The Bystander Effect – the tyranny of doing nothing

Earlier this week The Age published the findings of an independent survey by The Royal Australasian College of Surgeons on bullying and harassment. The report was commissioned after a senior surgeon, Gabrielle McMullin said earlier in the year that junior women doctors should ‘comply with requests’ for sex to protect their medical careers. The report described a toxic culture of bullying, discrimination and sexual harassment in the surgical profession, especially towards women and junior surgeons.
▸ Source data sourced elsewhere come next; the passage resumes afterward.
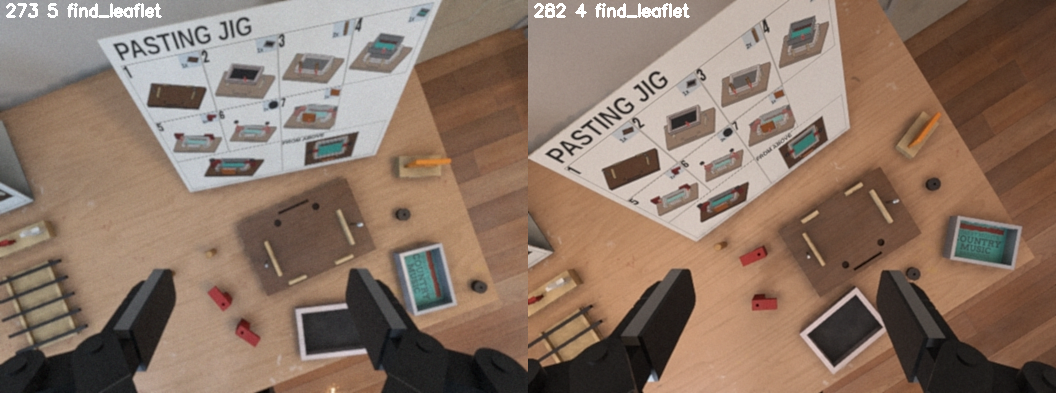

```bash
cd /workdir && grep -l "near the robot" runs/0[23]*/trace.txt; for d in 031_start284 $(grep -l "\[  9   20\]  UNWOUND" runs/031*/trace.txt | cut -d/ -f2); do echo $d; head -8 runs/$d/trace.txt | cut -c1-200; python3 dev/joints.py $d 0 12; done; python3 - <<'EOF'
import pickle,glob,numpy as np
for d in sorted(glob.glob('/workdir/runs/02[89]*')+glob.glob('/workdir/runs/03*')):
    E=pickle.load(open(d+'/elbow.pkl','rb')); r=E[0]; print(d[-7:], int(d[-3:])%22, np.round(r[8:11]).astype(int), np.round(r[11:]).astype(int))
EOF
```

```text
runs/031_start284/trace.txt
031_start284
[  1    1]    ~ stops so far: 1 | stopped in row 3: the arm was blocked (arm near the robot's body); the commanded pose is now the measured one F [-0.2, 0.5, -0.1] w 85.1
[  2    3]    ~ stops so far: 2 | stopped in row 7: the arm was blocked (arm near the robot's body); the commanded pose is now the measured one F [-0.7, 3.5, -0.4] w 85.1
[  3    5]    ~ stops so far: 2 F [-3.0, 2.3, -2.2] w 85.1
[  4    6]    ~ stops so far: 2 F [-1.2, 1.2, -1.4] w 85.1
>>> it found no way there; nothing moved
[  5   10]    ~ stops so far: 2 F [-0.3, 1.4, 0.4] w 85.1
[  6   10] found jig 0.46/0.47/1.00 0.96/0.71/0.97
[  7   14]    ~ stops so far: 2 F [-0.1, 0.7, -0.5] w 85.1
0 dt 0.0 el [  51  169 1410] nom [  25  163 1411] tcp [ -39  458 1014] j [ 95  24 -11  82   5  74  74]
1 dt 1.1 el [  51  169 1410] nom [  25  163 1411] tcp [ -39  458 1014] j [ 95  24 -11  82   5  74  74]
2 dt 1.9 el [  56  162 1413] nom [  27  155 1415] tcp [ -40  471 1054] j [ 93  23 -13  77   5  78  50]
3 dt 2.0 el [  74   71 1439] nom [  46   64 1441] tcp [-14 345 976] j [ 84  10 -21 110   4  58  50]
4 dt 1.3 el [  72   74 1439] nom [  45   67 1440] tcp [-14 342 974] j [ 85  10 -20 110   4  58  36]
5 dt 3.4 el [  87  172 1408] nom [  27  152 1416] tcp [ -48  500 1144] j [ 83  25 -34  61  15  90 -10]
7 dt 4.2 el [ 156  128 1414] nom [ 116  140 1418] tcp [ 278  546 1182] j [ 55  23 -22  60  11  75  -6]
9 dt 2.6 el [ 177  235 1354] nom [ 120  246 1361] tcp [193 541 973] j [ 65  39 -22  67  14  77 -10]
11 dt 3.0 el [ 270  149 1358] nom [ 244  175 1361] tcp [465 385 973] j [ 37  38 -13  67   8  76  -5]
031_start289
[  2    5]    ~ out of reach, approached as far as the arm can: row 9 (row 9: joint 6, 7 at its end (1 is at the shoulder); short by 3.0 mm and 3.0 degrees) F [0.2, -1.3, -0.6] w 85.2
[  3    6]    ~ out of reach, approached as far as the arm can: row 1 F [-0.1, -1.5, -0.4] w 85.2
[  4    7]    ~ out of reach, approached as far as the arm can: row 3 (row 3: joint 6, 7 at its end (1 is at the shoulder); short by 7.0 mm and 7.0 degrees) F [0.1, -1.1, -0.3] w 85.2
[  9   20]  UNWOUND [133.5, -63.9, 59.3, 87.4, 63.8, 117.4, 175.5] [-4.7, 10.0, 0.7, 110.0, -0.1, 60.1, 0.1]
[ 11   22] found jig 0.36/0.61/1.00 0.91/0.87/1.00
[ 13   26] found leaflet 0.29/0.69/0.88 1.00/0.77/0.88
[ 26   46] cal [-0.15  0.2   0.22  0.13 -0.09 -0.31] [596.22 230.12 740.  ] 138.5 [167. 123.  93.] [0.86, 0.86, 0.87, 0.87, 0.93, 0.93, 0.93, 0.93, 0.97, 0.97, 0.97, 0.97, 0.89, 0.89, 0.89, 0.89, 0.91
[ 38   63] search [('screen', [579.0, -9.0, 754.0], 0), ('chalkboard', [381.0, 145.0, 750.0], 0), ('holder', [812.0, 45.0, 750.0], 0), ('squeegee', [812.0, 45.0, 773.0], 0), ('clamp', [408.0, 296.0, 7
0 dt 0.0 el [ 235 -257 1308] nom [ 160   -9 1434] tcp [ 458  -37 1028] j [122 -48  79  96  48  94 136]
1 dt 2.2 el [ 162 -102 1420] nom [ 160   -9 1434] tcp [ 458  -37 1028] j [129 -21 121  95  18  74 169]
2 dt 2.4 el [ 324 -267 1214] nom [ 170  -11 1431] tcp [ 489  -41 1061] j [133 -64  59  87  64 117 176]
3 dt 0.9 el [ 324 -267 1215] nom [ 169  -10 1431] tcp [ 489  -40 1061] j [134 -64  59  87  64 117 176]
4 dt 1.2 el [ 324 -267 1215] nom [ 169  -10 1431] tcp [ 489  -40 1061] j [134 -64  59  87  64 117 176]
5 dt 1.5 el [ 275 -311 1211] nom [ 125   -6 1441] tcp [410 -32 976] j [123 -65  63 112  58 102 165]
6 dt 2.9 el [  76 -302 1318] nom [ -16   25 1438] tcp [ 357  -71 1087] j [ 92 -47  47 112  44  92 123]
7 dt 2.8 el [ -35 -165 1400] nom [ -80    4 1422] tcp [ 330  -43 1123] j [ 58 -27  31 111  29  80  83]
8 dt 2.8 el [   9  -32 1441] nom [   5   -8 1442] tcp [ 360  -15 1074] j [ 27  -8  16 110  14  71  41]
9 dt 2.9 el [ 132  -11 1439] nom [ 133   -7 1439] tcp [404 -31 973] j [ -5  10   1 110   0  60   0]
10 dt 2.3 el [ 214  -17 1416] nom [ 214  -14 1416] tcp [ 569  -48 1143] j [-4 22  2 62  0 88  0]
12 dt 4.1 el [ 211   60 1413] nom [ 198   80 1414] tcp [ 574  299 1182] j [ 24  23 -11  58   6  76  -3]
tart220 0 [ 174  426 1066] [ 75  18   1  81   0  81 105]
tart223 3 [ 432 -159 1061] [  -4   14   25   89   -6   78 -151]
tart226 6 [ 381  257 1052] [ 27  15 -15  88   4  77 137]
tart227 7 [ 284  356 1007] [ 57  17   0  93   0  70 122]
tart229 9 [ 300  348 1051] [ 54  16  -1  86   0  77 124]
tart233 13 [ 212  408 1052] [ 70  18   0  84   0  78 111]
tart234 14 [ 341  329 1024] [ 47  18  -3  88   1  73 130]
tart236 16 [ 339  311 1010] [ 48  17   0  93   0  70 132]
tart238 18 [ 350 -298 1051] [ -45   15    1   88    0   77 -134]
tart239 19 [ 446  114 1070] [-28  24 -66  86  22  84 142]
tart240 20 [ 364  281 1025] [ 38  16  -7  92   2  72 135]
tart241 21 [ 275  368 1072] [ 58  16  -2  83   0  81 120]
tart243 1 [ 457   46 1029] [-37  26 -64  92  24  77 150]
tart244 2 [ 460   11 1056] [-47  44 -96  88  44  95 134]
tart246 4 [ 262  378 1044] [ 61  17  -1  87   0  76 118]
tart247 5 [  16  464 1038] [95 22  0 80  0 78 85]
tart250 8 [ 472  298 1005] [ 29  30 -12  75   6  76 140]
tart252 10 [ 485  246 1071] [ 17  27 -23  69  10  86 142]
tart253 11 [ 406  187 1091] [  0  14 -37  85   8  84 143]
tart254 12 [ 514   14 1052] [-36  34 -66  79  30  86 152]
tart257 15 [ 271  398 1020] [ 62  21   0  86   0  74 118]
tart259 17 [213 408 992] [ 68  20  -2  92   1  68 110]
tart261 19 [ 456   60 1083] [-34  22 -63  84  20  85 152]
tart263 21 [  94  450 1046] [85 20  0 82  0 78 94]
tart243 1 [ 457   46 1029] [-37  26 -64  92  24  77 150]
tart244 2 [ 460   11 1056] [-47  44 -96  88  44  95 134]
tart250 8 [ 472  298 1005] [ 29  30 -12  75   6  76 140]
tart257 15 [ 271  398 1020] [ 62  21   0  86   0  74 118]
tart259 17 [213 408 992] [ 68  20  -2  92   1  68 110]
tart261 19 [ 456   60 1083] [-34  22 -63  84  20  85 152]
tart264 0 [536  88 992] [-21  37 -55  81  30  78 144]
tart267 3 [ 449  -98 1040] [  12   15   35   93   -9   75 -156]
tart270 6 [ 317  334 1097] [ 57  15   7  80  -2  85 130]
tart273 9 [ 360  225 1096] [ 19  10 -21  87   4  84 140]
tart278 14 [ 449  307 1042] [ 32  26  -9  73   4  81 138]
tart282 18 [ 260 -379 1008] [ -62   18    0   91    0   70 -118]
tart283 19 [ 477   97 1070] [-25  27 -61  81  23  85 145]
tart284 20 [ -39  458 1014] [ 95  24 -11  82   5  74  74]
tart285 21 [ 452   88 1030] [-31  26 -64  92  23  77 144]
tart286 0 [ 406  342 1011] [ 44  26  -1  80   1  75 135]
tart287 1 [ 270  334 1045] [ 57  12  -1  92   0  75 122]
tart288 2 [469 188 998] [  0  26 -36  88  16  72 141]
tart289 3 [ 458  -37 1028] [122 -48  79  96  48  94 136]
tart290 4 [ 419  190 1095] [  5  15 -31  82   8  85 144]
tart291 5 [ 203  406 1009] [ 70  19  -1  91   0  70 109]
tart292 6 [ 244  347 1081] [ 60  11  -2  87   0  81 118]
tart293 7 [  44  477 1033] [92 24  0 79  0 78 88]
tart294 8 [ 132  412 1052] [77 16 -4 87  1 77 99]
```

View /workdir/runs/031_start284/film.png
The college’s president, David Watters, apologised, and added: “I am sorry too many of us have been silent bystanders… we have failed to push back against the behaviour of those responsible and should have done more to support those who had been affected.”

Watters is not the first person to identify the insidious nature of the bystander effect. Lisa Croxford, Capability Development Manager at Herbert Smith Freehills, is passionate about raising awareness of the bystander effect[1] and discusses it in her interview for Career Interrupted – How 14 Successful Women Navigate Career Breaks. The bystander effect refers to situations in which individuals do not offer support to a victim when other people are present. It plays out in the workplace in several ways, such as ‘harmless jokes’, sexual harassment comments, or off-hand remarks to part-timers around their commitment to the firm and their careers. If these behaviours are not challenged, inappropriate behaviour is then either deemed acceptable or snowballs out of control. Part of the conundrum is about power imbalance — if a senior surgeon or, in the case of a professional services firm, a partner is going to make a remark, it takes guts for a junior associate to challenge him or her.

The former Chief of the Army, Lieutenant General David Morrison reminded us that ‘the standard you walk past is the standard you accept’. This is especially true of leaders who, through inaction or by refusing to hold others accountable around their poor behaviour can entrench a toxic culture in the workplace. Individually we can also show leadership by refusing to participate in a culture that disrespects women and standing up to unacceptable behaviour when we see it or experience it.